Honolulu, March 1866
STILL AT SEA
I have been here a day or two now, but I do not know enough concerning the country yet to commence writing about it with confidence, so I will drift back to sea again.
THE AJAX - HER OFFICERS
The Ajax is a 2,000 ton propeller, and one of the strongest bulk vessels afloat. All her timber-work is very heavy and fastened and bolted together as if to hold for a century. She was intended for a warship, and this accounts for her extraordinary strength. She has excellent cabin accommodations for sixty passengers, without crowding, and bunks for forty more. She has room for over twelve hundred tons of freight after her coal and stores for the round trip are all in; and when a coal depot is established for her hereafter at Honolulu, so that she need carry only fuel enough for half the voyage, she can take two or three hundred tons more. Her principal officers all served in the war. Captain Godfrey and the Chief mate, Baxter, were both in our navy, and Sanford, the Chief Engineer, has seen a great deal of service. He held his commission as Chief Engineer in the navy for sixteen years, and was in seven battles in the Mexican war, and six during the rebellion - a very good record. Hite, the Purser, served under General Sherman, in the Paymaster's department, with the rank of Captain.
THE STEAMER'S ENGINES
The Ajax has a "harp" engine, laid horizontally, so as to be entirely below the water line a judicious arrangement, in view of the ship's intended duty originally, in a service where cannon balls and shells would pelt her, instead of the rain showers of the Pacific. The horizontal engine takes up much less room than when placed in an upright position; it packs as closely as sardines in a box and gives the ship a good deal of extra space for freight and passengers. Every portion of the Ajax's engine and fire rooms is kept in perfect neatness and good order by the Chief's crew of 18 men.

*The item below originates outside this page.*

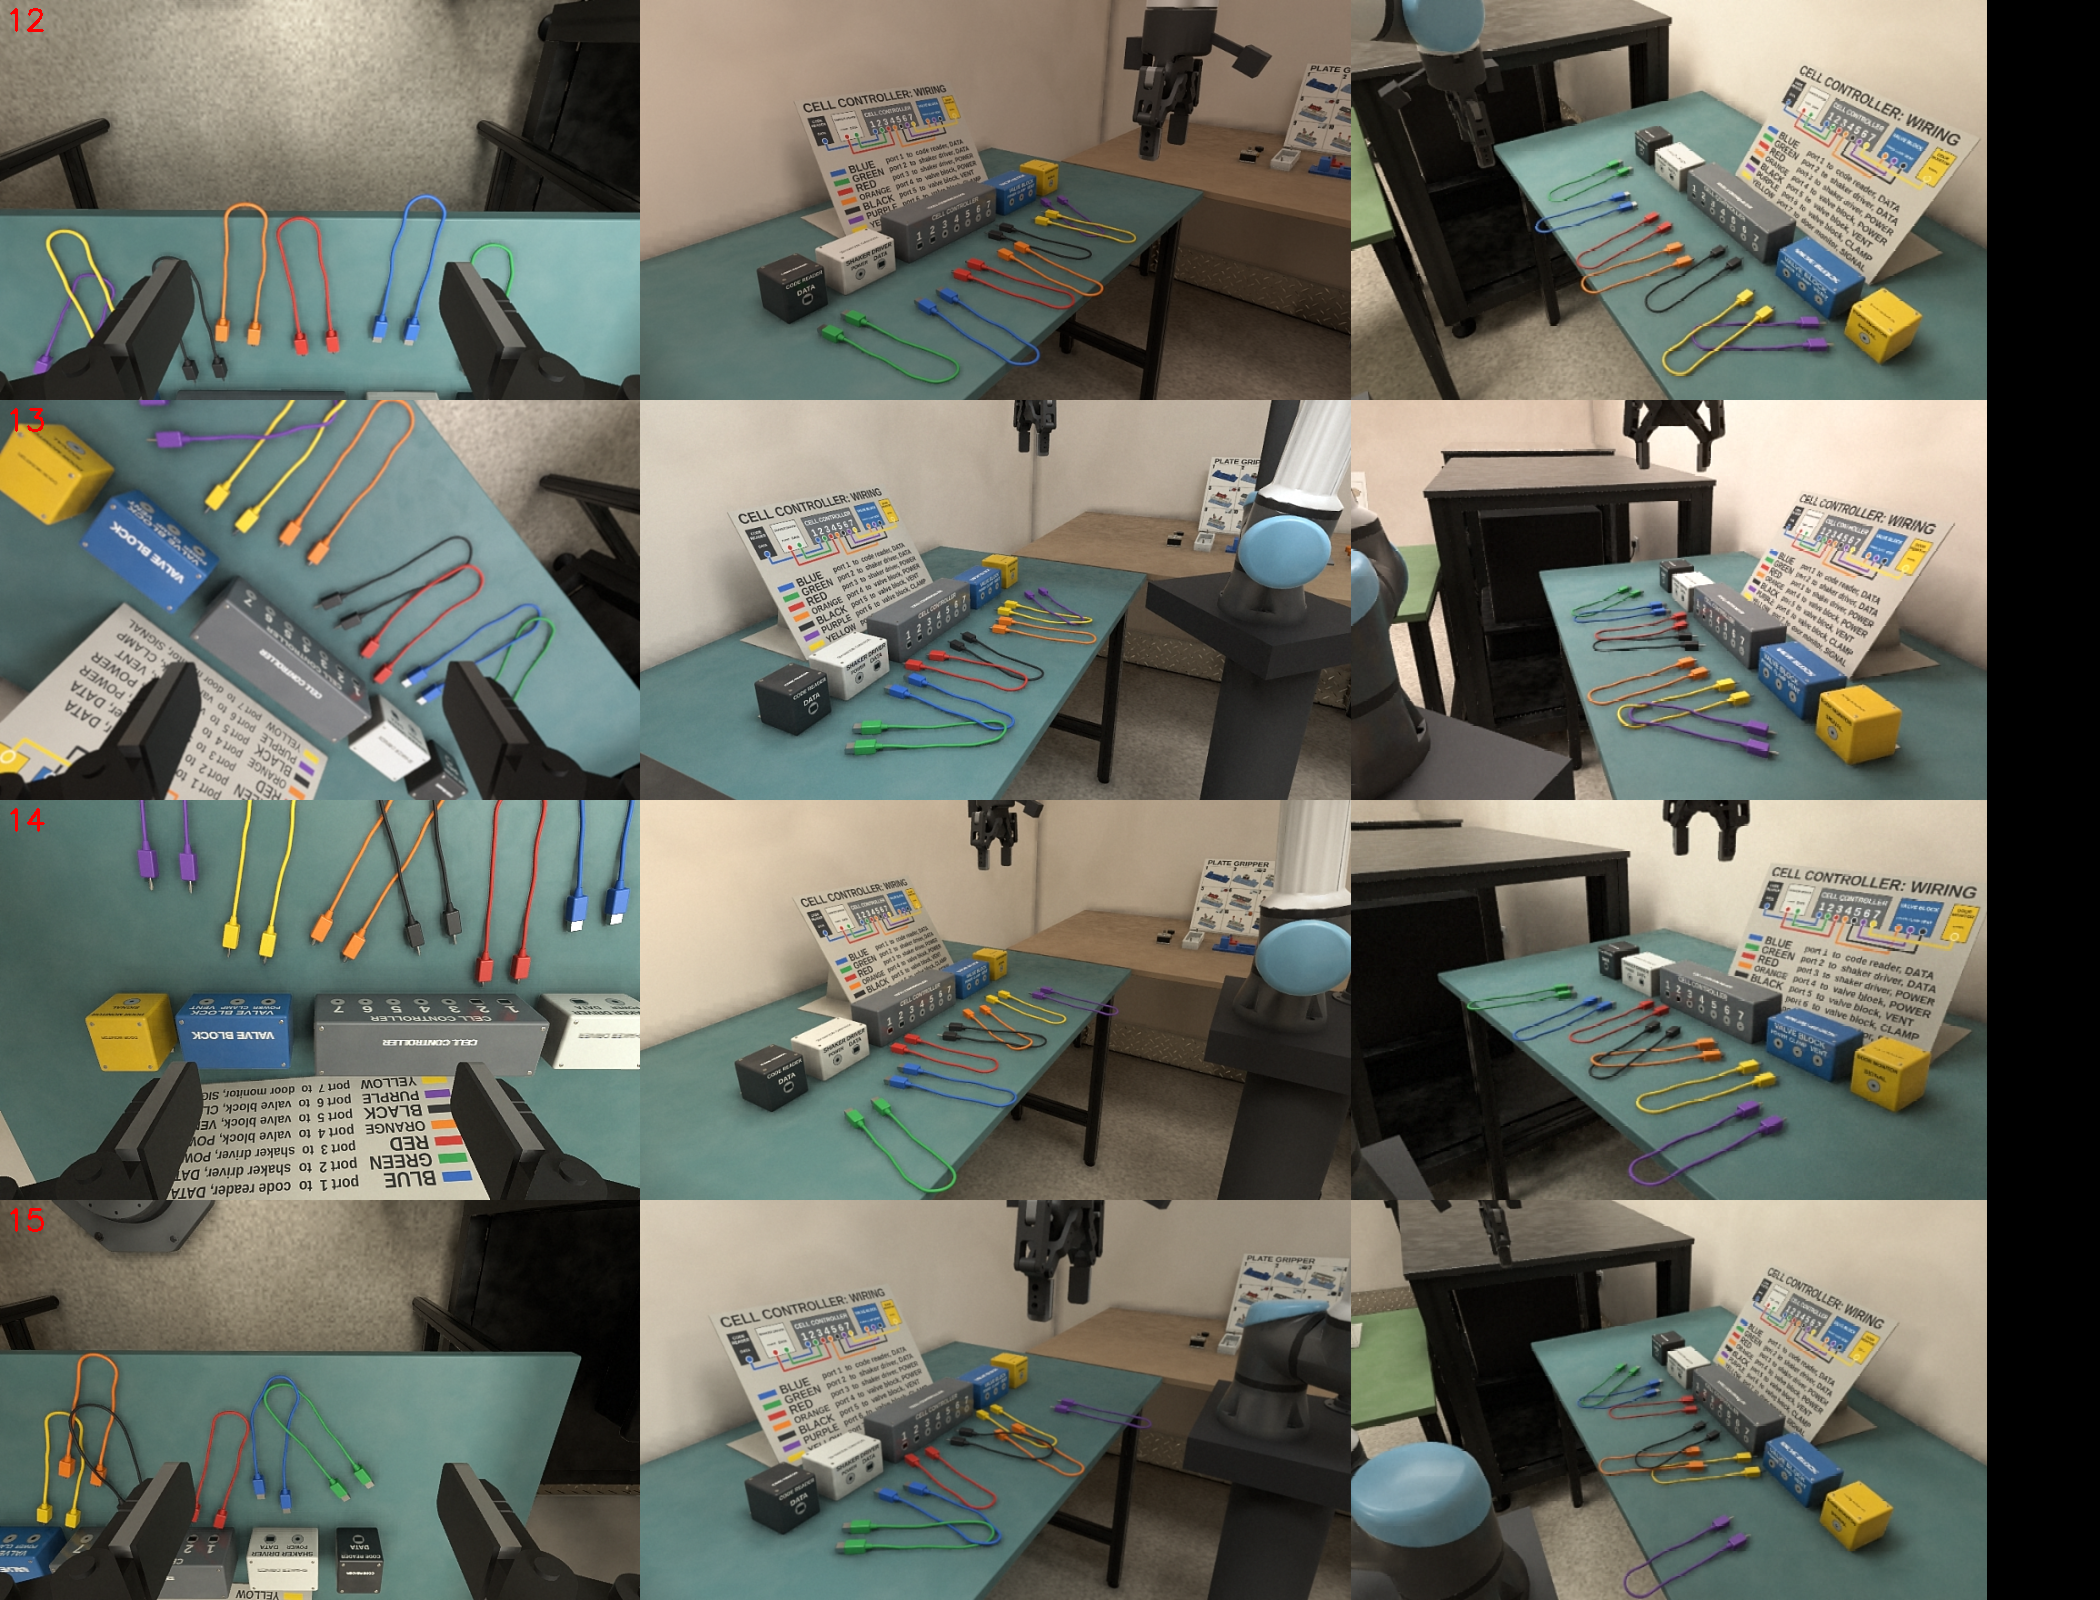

In this place I would drop a hint of caution to all romantic young people who yearn to become bold sailor boys and ship as firemen on a steamer. Such a berth has its little drawbacks - in conveniences which not all the romance in the world can reconcile one to. The principal of these is the sultry temperature of the furnace room, where the fireman, far below the surface of the sea and away from the fresh air and the light of day, stands in a narrow space between two rows of furnaces that flame and glare like the fires of hell, and shovels coal four hours at a stretch in an unvarying temperature of 148 degrees Fahrenheit! And yet how the people of Honolulu growl and sweat on an uncommonly warm day, with the mercury at 82 degrees in the shade and somewhere in the neighborhood of 100° in the sun! Steamer firemen do not live, on an average, over 5 years.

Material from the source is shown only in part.